いつもトシは、ふられた俺にそうやって声をかけてくれた。だから今も、そんな言葉が欲しかったのに。それでも女に化けたトシは、相槌を打つだけで、なんだか物足りない。
そうして、改めて思い知る。
俺はトシの言葉に救われていたのだ。トシの存在は、俺の中でとどまることを知らないみたいに、どんどんと膨れあがる一方だった。
事実、俺は浮かれていたのだろう。あまりないシチュエーションが、俺のいつもは胸の奥底縛りつけている想いを、わずかにほどいてしまったのかもしれなかった。
あやうく、触れそうになる。
テーブルの上に組まれた手に、そっとおのれのそれを重ねてみたくなる。
そんな衝動を、何度も何度もわきおこる卑しい感情を、必死で抑えとどめている俺にトシが訝しげに首をかしげるので、なんでもないよと笑ってみせた。
居酒屋を出ると、生ぬるい風が頬を撫でていく。わずかに酔っ払って火照った身体に、その空気はありがたくなかった。

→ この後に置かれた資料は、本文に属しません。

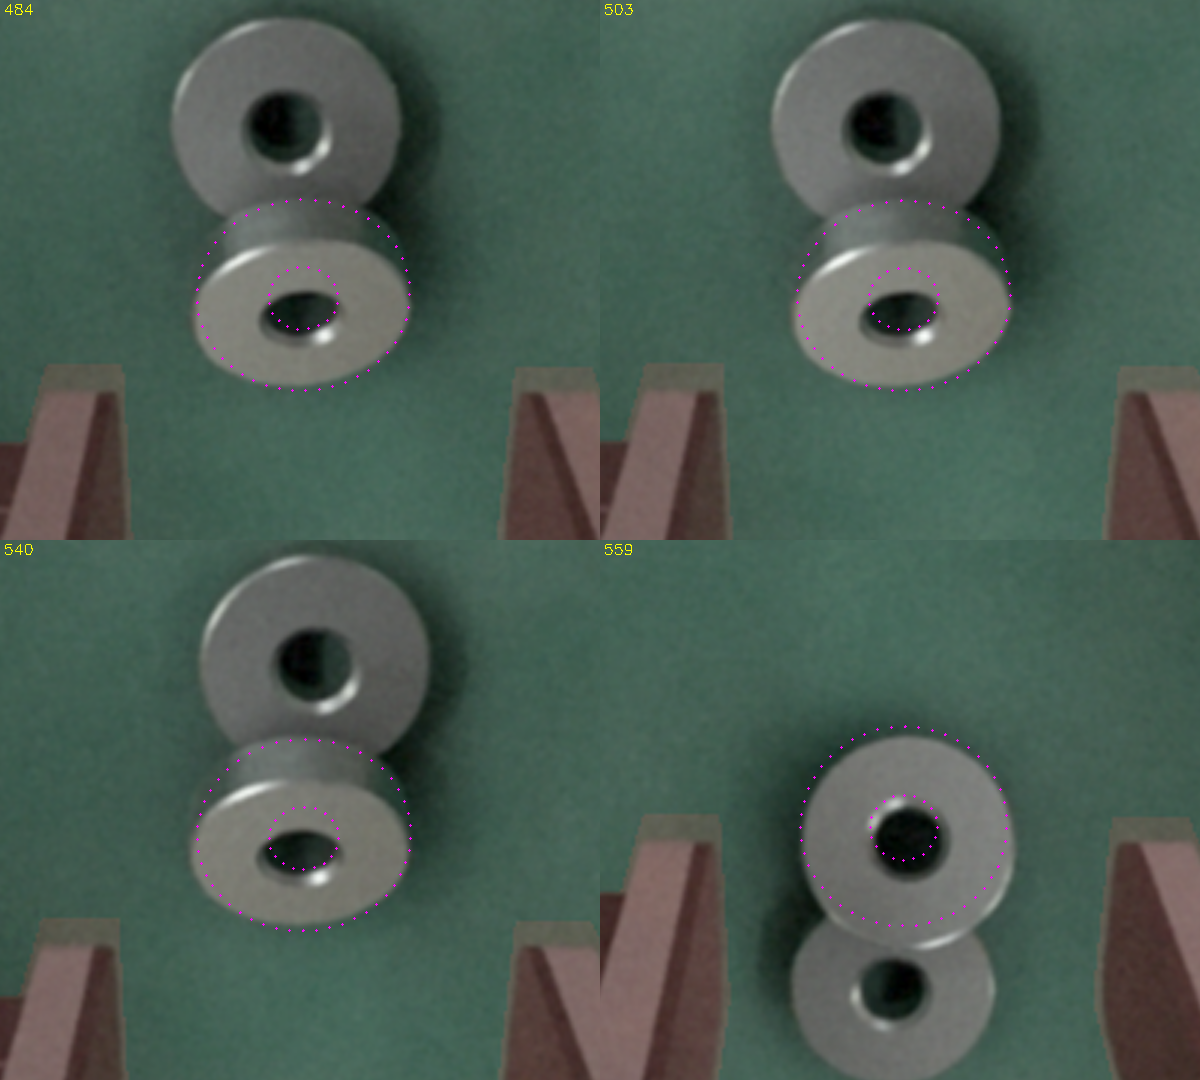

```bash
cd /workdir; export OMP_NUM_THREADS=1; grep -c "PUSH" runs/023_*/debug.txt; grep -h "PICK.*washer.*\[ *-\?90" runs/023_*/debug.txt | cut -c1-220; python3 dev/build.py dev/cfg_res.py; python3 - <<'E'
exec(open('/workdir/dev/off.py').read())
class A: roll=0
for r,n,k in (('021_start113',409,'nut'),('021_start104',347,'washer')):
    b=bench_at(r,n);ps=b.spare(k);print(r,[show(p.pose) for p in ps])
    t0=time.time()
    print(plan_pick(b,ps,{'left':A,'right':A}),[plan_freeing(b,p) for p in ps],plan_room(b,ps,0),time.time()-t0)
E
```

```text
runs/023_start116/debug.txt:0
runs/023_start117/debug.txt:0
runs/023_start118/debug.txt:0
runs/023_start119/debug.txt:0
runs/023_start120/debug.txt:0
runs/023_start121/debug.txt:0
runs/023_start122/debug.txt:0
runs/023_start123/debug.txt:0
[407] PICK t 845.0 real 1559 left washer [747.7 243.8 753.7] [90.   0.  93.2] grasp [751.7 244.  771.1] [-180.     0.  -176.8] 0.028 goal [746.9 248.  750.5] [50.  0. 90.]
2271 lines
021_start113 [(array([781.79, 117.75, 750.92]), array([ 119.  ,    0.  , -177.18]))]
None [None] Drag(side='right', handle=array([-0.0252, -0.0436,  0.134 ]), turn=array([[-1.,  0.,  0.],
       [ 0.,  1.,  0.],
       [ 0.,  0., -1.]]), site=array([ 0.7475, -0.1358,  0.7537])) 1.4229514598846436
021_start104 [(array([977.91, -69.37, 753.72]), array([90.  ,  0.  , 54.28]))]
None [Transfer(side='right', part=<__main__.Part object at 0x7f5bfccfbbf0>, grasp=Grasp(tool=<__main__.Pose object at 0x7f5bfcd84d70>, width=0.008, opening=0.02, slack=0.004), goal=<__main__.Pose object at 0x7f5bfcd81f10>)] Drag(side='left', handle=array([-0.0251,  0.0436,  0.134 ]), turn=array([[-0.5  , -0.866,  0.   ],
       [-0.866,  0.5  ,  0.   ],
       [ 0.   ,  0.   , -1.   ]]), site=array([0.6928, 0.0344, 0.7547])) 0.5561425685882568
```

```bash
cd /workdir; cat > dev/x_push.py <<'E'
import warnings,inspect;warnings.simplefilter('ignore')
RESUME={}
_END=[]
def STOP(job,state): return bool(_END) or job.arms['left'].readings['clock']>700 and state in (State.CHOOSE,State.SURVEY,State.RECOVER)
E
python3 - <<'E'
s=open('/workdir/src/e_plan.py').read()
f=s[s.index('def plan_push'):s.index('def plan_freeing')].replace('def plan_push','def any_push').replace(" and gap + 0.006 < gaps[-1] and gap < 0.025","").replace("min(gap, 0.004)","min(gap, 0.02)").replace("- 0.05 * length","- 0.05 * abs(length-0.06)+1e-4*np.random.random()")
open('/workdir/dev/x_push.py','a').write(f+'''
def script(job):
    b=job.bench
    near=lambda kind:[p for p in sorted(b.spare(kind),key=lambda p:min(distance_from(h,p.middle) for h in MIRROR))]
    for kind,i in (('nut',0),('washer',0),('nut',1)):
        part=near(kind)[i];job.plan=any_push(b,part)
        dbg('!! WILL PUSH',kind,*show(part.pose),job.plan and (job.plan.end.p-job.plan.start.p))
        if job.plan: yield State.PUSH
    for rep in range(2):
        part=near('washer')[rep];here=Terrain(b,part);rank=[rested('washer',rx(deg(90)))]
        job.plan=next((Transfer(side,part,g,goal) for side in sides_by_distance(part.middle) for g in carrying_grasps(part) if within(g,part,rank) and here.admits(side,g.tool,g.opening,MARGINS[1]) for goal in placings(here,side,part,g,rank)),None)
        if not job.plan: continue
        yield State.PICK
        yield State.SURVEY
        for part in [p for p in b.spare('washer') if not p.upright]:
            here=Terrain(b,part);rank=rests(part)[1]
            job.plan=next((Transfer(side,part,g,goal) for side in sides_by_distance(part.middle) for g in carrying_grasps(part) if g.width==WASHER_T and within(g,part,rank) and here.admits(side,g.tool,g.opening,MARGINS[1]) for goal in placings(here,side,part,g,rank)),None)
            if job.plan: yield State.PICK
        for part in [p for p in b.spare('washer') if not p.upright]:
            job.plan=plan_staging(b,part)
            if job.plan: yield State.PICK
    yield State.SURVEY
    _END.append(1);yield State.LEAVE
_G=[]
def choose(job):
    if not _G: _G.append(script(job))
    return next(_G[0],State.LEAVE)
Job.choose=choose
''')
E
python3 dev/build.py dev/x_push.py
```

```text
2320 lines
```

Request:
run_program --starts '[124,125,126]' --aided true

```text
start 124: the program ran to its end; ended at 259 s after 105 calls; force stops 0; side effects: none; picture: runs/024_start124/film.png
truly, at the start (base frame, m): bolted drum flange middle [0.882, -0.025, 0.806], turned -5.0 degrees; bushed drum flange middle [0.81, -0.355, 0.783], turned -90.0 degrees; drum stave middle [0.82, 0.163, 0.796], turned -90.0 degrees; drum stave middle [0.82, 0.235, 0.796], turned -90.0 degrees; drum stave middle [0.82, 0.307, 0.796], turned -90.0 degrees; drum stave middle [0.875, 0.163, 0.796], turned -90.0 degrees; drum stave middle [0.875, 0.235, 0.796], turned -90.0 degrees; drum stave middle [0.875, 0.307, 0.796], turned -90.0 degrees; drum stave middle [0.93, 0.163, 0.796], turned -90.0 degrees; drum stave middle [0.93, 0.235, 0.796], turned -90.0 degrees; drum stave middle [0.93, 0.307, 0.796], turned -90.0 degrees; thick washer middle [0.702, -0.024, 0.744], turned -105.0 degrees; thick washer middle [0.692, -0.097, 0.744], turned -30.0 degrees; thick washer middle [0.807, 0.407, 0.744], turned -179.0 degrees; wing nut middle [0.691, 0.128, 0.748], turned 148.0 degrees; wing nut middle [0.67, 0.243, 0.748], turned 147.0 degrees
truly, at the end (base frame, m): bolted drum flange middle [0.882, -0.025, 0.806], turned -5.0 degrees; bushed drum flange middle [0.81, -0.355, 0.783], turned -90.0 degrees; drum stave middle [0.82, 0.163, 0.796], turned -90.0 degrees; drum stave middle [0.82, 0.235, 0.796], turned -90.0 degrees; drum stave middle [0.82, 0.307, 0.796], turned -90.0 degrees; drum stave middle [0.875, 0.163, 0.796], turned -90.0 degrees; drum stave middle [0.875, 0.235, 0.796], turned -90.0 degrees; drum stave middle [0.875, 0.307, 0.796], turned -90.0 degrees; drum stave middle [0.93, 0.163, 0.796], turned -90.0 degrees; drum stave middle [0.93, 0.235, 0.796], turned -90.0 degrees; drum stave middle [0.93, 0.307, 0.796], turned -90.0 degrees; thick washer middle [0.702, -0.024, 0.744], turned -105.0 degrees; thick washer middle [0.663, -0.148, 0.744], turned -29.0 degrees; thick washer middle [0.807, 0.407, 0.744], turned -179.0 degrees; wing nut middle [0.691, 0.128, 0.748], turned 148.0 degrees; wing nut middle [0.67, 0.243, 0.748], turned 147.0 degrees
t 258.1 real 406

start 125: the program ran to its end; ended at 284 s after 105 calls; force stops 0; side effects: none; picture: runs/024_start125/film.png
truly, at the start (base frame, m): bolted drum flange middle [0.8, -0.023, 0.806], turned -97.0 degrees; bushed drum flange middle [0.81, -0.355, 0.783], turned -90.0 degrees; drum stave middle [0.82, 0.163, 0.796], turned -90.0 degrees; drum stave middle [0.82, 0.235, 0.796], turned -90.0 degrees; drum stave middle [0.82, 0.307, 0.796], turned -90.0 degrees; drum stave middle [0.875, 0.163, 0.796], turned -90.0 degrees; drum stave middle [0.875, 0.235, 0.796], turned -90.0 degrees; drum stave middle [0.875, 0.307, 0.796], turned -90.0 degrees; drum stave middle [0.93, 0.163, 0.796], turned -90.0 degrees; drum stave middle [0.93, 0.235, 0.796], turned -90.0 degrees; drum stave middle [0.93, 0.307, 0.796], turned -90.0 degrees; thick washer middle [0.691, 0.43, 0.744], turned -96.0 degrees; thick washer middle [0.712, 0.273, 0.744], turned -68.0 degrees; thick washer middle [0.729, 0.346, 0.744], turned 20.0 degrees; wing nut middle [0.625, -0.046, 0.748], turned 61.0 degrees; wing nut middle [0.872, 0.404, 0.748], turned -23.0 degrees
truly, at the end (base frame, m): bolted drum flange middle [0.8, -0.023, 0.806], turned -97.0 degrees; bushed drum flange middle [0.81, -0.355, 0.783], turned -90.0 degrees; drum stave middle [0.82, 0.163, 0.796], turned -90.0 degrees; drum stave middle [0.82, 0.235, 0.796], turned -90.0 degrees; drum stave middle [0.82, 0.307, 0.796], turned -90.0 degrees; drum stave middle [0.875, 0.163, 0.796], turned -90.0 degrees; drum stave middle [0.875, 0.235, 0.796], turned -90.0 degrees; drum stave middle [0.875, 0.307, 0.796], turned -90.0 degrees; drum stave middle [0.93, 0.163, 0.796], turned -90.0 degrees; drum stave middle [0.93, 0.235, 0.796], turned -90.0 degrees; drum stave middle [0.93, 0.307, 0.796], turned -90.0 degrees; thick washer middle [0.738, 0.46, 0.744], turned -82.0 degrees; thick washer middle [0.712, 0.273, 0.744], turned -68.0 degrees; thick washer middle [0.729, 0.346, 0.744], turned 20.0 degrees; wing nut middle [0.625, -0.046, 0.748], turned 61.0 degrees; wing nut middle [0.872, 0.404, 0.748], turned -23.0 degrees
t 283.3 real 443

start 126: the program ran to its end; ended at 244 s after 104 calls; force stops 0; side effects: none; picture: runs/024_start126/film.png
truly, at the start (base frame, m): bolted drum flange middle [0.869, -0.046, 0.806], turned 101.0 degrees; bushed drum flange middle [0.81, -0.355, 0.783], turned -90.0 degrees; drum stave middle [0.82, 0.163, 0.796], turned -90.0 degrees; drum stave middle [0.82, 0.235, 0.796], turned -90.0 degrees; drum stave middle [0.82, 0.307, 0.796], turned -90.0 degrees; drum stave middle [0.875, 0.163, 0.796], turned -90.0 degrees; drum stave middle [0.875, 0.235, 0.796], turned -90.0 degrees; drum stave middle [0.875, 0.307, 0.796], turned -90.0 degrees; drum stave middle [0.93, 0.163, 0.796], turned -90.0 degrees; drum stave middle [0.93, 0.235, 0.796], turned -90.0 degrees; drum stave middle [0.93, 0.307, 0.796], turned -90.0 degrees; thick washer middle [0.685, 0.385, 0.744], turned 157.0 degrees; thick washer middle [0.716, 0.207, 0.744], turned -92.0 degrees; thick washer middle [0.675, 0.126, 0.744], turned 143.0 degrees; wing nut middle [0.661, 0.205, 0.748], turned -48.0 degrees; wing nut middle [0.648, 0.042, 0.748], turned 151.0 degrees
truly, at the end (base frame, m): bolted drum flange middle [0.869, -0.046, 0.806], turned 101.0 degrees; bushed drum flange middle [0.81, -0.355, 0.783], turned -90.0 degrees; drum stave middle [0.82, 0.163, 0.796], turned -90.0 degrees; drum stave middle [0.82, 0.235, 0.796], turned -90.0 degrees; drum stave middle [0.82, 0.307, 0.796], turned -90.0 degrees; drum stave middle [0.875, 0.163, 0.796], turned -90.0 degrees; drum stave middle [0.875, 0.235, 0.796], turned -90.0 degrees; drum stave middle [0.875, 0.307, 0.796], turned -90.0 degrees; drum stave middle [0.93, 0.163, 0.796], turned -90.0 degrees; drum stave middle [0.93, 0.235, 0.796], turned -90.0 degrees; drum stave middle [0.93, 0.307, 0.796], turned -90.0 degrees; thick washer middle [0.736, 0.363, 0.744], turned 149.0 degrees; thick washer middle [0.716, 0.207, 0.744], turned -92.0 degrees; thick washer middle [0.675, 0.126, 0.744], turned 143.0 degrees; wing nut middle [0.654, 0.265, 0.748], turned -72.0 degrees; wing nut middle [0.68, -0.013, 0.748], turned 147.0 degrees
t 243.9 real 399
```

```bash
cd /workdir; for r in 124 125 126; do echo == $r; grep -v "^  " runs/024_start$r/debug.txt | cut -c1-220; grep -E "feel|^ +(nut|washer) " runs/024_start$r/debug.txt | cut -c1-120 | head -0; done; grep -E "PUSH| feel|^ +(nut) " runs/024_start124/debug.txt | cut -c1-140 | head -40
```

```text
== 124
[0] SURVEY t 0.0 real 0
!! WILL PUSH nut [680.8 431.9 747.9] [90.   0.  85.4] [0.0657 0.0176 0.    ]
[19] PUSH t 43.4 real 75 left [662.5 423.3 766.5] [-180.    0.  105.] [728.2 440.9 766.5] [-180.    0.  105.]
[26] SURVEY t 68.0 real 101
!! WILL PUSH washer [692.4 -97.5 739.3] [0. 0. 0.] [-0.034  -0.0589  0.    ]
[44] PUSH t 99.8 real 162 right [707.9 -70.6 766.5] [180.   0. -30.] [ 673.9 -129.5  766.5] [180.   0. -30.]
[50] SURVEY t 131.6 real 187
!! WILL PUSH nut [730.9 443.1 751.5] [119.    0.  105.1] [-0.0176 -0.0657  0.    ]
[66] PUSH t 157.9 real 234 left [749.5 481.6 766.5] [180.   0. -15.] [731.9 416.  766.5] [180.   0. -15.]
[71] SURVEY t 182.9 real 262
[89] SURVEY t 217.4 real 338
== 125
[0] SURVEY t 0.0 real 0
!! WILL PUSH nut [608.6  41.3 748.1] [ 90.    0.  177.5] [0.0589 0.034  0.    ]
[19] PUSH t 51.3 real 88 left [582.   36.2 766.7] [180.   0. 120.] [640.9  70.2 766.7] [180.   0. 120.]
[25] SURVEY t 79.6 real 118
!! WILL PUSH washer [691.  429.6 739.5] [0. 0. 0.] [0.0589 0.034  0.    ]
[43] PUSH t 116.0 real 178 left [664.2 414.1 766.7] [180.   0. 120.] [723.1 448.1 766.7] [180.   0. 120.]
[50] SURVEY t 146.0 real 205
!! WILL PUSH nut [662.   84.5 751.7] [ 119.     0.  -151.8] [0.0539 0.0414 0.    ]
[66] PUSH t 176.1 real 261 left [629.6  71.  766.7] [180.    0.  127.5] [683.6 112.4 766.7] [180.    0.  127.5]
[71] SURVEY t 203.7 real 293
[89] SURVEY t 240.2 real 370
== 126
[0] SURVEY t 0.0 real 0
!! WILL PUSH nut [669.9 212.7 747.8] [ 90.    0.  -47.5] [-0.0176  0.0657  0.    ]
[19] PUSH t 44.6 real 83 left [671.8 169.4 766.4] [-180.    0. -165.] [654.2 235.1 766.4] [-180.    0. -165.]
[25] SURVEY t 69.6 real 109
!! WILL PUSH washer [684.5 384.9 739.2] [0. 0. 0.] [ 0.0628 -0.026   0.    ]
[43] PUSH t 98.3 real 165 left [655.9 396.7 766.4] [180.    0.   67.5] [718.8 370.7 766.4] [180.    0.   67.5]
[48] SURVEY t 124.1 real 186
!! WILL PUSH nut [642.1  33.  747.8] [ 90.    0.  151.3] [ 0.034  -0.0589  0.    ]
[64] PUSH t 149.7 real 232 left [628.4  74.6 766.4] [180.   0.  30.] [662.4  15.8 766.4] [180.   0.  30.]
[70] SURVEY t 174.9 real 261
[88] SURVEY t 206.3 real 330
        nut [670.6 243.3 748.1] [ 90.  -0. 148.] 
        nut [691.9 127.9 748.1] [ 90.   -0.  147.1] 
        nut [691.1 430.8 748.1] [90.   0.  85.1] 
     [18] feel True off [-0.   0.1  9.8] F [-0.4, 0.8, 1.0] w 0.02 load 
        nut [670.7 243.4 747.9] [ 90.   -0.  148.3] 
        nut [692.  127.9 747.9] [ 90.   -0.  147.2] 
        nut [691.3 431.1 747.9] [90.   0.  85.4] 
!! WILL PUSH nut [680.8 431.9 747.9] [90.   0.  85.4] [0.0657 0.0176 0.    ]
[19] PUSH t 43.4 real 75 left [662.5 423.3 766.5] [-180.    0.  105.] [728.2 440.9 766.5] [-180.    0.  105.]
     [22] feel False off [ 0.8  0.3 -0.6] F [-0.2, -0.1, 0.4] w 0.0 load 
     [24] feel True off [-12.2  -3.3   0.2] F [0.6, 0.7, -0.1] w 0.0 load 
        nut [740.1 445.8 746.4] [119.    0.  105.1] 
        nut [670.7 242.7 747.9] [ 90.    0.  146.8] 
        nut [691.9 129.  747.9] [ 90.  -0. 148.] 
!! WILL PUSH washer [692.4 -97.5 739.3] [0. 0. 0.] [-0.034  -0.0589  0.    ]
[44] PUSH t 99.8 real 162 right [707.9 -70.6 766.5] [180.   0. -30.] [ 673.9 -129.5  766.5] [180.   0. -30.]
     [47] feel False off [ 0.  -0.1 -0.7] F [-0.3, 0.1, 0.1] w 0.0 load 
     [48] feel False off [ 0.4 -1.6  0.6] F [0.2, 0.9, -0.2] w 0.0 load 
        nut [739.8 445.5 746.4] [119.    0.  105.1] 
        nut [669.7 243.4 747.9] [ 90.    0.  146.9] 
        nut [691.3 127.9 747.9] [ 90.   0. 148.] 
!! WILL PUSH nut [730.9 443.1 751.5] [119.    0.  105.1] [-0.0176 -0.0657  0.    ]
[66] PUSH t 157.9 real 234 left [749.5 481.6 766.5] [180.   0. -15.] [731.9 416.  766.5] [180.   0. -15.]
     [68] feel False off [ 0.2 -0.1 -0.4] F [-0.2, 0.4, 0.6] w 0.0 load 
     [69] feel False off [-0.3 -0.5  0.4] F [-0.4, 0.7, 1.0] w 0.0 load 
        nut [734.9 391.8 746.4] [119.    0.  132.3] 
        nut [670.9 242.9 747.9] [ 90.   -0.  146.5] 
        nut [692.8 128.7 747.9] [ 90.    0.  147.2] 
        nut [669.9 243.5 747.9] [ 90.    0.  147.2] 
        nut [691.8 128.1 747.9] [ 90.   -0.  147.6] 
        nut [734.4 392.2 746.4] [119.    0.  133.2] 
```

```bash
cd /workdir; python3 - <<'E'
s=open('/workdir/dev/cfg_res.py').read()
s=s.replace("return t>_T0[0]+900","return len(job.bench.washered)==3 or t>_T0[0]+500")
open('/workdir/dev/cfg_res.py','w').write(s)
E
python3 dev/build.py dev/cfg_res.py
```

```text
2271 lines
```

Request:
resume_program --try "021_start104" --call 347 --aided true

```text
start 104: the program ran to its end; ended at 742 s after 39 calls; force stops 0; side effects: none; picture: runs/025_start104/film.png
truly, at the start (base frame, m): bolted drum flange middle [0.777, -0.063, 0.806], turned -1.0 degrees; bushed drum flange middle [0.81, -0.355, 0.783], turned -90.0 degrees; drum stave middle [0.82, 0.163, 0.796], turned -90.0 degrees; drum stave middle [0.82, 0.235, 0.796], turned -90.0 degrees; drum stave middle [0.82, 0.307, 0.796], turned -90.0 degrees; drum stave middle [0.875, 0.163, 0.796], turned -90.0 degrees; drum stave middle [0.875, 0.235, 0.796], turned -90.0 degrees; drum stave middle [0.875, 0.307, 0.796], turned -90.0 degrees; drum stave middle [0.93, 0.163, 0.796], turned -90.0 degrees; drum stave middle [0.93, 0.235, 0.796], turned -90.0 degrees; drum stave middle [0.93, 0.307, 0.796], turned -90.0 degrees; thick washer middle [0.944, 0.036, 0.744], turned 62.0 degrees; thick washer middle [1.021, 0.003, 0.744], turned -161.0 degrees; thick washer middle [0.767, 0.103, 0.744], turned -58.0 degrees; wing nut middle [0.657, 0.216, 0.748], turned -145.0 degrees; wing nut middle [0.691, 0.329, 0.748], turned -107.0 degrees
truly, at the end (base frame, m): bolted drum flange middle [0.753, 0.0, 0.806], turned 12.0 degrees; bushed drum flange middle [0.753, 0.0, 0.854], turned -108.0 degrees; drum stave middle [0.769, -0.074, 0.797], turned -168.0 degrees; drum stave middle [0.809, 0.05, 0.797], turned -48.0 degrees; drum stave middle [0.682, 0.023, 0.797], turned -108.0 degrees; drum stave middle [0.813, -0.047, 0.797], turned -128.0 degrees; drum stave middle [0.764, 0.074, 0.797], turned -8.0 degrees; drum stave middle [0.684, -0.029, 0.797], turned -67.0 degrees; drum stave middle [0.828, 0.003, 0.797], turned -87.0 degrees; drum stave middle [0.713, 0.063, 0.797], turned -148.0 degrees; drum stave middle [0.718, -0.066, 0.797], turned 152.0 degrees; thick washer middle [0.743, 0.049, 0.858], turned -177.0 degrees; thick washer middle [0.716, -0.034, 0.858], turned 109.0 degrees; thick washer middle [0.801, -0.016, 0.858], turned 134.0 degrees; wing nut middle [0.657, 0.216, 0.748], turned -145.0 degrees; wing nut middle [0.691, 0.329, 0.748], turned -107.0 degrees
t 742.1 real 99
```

はやく、屯所に帰りたかった。もういいかげん、この茶番にも飽きがきていた。
屯所に向かって歩き出ししばらくすると、背後を歩いていたトシがおそるおそるといったふうに声をかけてきた。
「どこに、行くの」
何言ってんだ、屯所に帰るに決まってるだろう。
言いかけた言葉を思いなおして、無理やり喉の奥に押し込んだ。
そうだった、トシはまだ俺に気づかれてないと思っているのだ。
まったく、俺をどんな鈍感野郎だと思っているんだ。
もちろん、この気まぐれなデートは思いのほか楽しめたけれど。
(……でもなァ、トシ)
どこに行くんだと、疑わしい目つきを向けてくる男に手を伸ばし、
「帰るぞ、トシ」
驚きに目を見開く様に、苦笑がこぼれる。触れ合った手のひらからは、あったかいぬくもりが伝わってきた。
(はやくいつものおまえに戻って)
俺は『土方十四郎』の隣を歩きたいんだよ。
そんな日常的なことですら、俺にとってはとても、とてもしあわせなことなのだと改めて実感するくらい、心地好いぬくもりだった。